Hilla Medalia opens a window into the rise and fall of Israeli film tycoon Menachem Golan and his cousin Yoram Globus, with “The Go-Go Boys: The Inside Story of Cannon Films.” German filmmaker Felix Moeller gives us a chance to take a deeper look at what remains of the 1,700 films produced in the Third Reich during World War II that are archived in “Forbidden Films.” Another documentary worth seeing is Erik Greenberg Anjou’s “The Deli Man,” about third-generation delicatessen man Ziggy Gruber. Anjou’s previous movies include “A Cantor’s Tale” and “The Klezmatics: On Holy Ground.”
Several dramatic narrative films highlight the festival. A festival favorite, Argentine director Daniel Burman, returns with another comedy, “The Mystery of Happiness.” New Yorkers will have a chance to see Israel’s submission this year to the Oscars, “Gett: The Trial of Viviane Amsalem”; the film, which is stunning, opens theatrically on February 13 and will be reviewed then. Acclaimed Israeli film director Amos Gitai’s “Tsili” is having its U.S. premiere at the festival. I admire Gitai’s work for his creative and avant-garde use of cinema stylistics, but I’m generally not fond of his films. “Tsili,” loosely based on an Aharon Appelfeld book, looks at the life of a young Jewish woman who survives the war by hiding in a forest. Breaking new ground in his extensive use of Yiddish, Gitai gives us a film that is visually stunning, with extended scenes that have little action, few words, and not much movement. It is classic Gitai – not for everyone!

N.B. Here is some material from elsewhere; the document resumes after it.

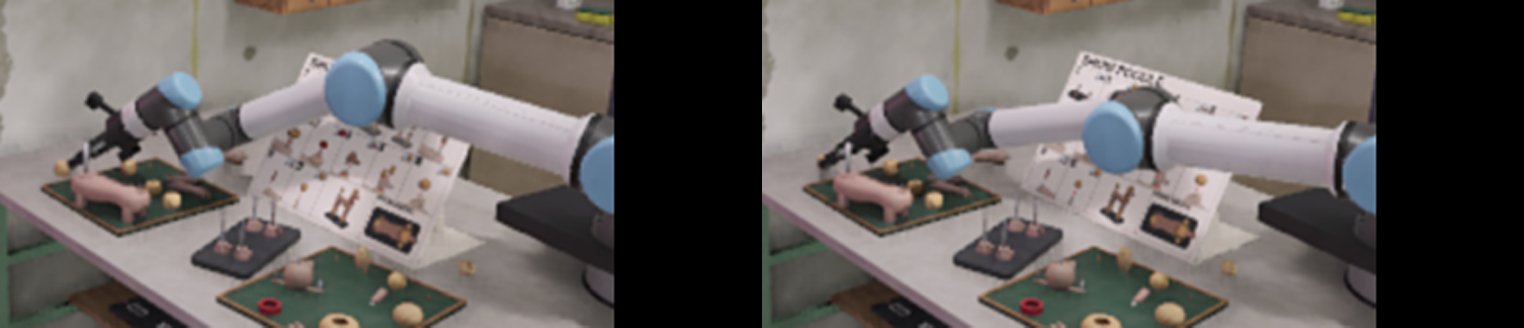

German director Michael Verhoeven’s “Let’s Go,” about the daughter of concentration camp survivors who have chosen to stay in Germany, provides a commentary on postwar Germany and German Jews’ unique relationship with the country of their birth.
“Felix and Meira” will close the festival on January 29. By director Maxime Giroux, it is about an Orthodox Jewish wife and mother, marked by an undercurrent of rebelliousness, who meets Felix, a middle-aged atheist adrift without family ties. Set in the hipster Mile End neighborhood of Montreal, the film sets its sights on the social and religious boundaries that somehow constrict Meira. Actress Hadas Yaron was Shira in the acclaimed 2012 Israeli film about the chasidic world called “Fill the Void.” There, she was a devoted sister and daughter. This time, as Meira, she wants to break free. Like filmmakers before her, including Boaz Yakin with 1998’s “A Price Above Rubies” and Adam Vardy with his “Mendy” in 2003, Giroux is finding the exotic flavor of chasidic life provides a wonderful setting for movies about forbidden love.
As always, the New York Jewish Film Festival has an excellent mix of films. The festival, which began on Wednesday, January 14, continues through Thursday, January 29. I only wish that the selection committee would have placed more truly Jewish films at Lincoln Center during the two weeks of its run.
You can but tickets online or in person at the Film Society’s Elinor Bunin Munroe Film Center and Walter Reade Theater box offices at 144 and 165 West 65th Street. For more festival information, go to www.NYJFF.org.